Until Thursday, Dale Earnhardt Jr. had never been to Maine. But Dr. Michael “Micky” Collins asked Earnhardt to join him at the University of Southern Maine for a discussion about concussions and recovery, and Earnhardt quickly agreed.

“Micky gave me my life back twice,” said Earnhardt, one of the most popular drivers in NASCAR history. “And when someone does that, you do whatever they ask the rest of your life.”

On a night entitled “Racing, Concussions and the Road to Recovery,” Earnhardt and Collins told an appreciative crowd at USM’s Hannaford Hall of Earnhardt’s battle with concussions and his recovery. Earnhardt, who retired in 2017 from full-time racing, had written about those topics in his book “Racing to the Finish, My Story,” but hearing him tell his story had a strong impact on the audience.

“I thought it was a great message,” said Katherine Noyes of Portland, who attended the event. “There was a very hopeful feel to it.”

Collins, a 1991 USM graduate, is regarded as one of the world’s foremost experts on concussions. He is the director of the University of Pittsburgh Medical Center’s Sports Medicine Concussion Program and a professor in the department of orthopaedic surgery.

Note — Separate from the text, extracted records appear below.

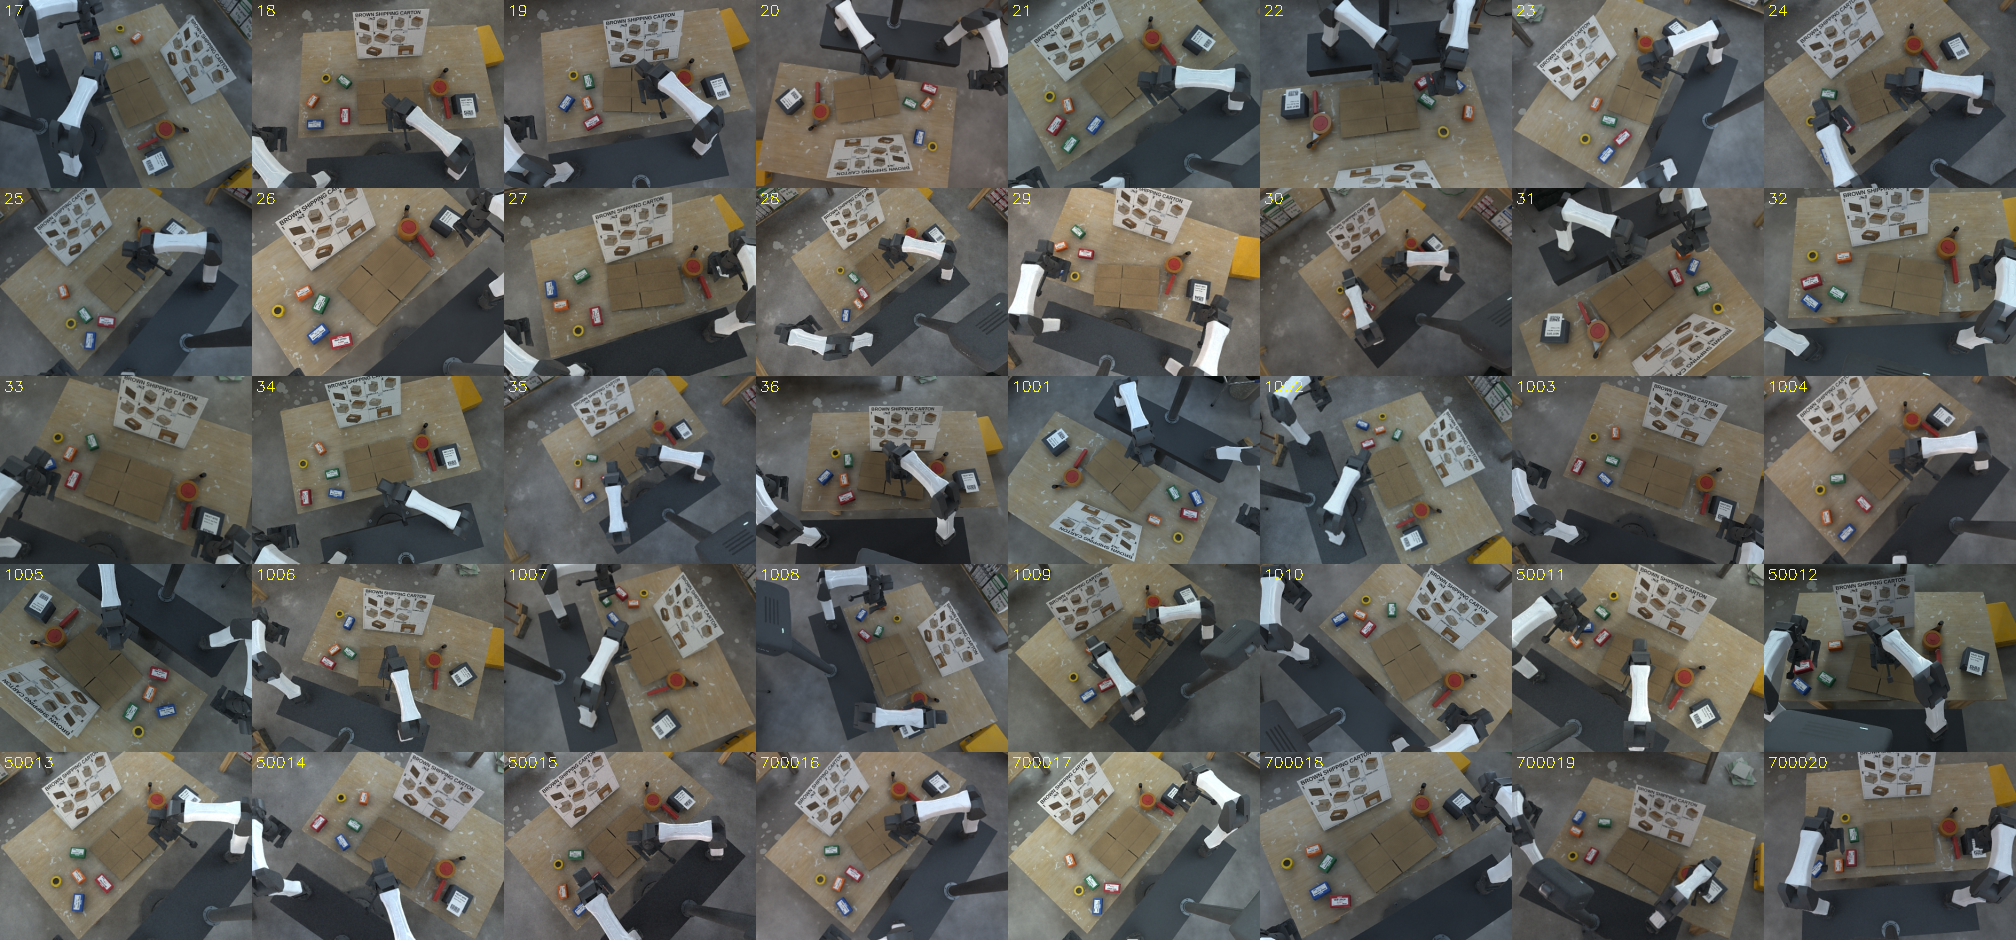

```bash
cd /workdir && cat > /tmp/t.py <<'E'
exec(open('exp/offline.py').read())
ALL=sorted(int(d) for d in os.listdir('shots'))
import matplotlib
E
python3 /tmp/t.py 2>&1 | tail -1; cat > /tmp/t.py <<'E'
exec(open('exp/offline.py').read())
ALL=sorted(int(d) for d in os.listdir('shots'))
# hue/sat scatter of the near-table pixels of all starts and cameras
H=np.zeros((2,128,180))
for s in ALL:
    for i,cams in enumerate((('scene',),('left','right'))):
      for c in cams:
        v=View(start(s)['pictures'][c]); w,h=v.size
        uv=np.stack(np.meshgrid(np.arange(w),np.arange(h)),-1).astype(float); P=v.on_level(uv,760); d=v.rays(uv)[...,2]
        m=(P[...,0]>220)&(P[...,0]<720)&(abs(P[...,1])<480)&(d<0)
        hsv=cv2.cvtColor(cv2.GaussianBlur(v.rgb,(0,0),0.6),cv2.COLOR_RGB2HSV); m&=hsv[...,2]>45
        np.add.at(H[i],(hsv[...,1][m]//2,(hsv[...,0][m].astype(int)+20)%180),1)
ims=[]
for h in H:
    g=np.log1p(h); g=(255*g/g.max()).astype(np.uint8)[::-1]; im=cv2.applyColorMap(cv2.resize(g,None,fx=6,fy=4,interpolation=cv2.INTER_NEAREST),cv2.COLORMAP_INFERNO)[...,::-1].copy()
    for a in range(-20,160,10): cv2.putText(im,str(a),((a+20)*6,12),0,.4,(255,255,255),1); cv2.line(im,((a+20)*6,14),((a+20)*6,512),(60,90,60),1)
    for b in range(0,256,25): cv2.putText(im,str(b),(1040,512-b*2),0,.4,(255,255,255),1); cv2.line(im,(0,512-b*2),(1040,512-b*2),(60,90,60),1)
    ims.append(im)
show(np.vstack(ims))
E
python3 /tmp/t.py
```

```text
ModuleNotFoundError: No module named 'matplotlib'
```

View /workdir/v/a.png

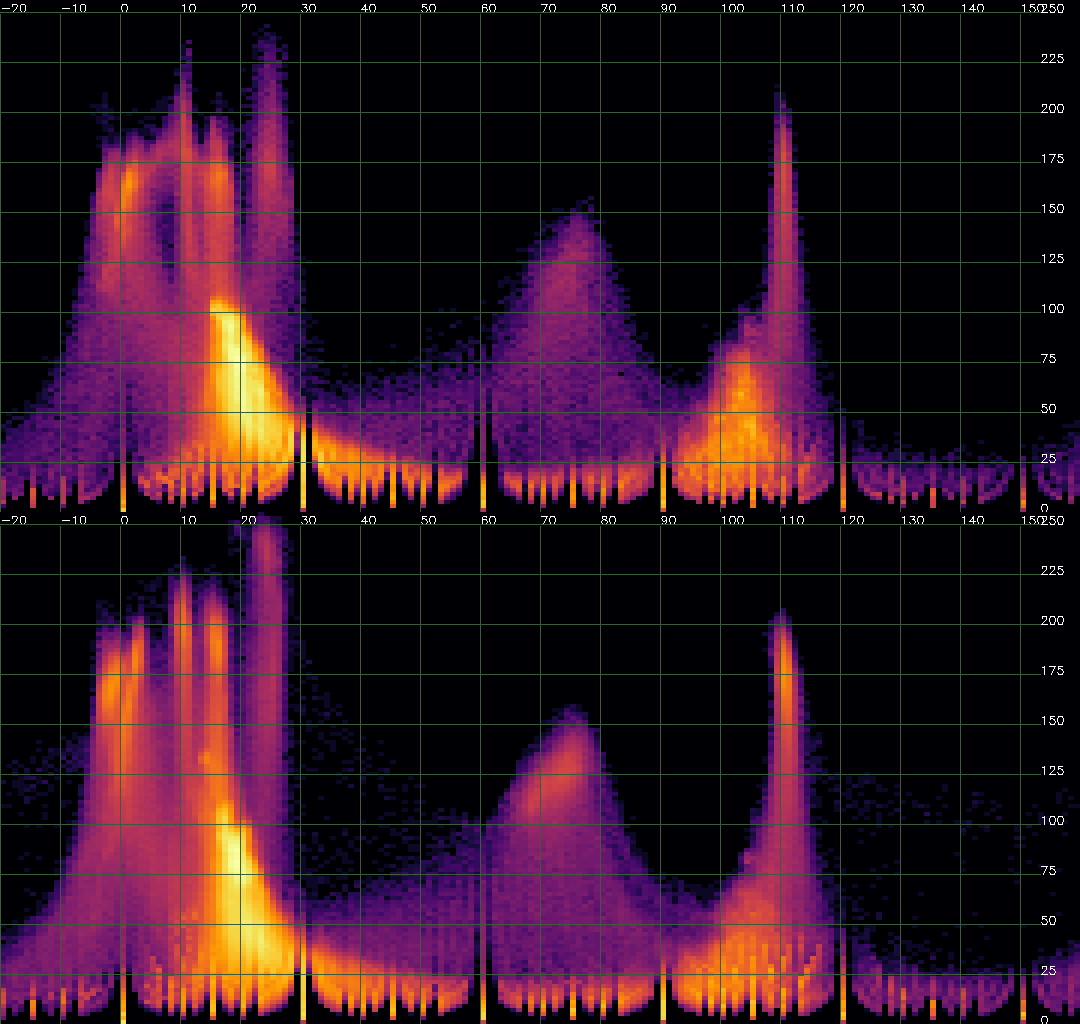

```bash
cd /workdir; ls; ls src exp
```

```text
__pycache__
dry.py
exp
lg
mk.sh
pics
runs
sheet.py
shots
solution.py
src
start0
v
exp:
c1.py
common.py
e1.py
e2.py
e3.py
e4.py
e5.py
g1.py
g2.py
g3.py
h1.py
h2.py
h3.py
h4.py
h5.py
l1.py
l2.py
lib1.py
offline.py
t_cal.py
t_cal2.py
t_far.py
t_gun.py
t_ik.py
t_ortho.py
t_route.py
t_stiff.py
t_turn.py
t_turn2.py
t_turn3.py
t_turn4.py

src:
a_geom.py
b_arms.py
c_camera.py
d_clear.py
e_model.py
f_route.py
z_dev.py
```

Earnhardt was referred to Collins in 2012 after he crashed during a test and began experiencing disturbing symptoms, such as loss of balance and anxiety. Collins assured Earnhardt everything would be all right and, indeed, he was cleared two weeks later.

When he left, Collins told Earnhardt to call him if symptoms returned. Well, after “many’ crashes, the symptoms returned.  “Every driver is going to be given a handful of wrecks during a year,” said Earnhardt. “That’s just part of the game, like being tackled on the football field. You just bounce back, get in the car and go again the next week.”

But Earnhardt didn’t call Collins. Instead, already having guidelines for recovery from Collins, he tried to take care of himself. “I could see the end of my career was out there and I was trying to get to it, without having to see Micky again,” said Earnhardt. “I was trying to get to the place where I could stop. And I was way short.”

Collins, having treated athletes from all sports, understood. “The power of what Dale just said is hard to overcome,” he said. “He wanted to manage it on his own and I completely understand it. But he was pretty sick when I saw him the second time.”

But in 2016, it took four months, not two weeks, for recovery. Collins gave him physical and visual exercises to work on for two hours every day to stimulate the areas of the brain that needed healing. Collins said Earnhardt was one of the “hardest-working patients I’ve treated.  I told him what to do and he did it extremely well, diligent and committed.”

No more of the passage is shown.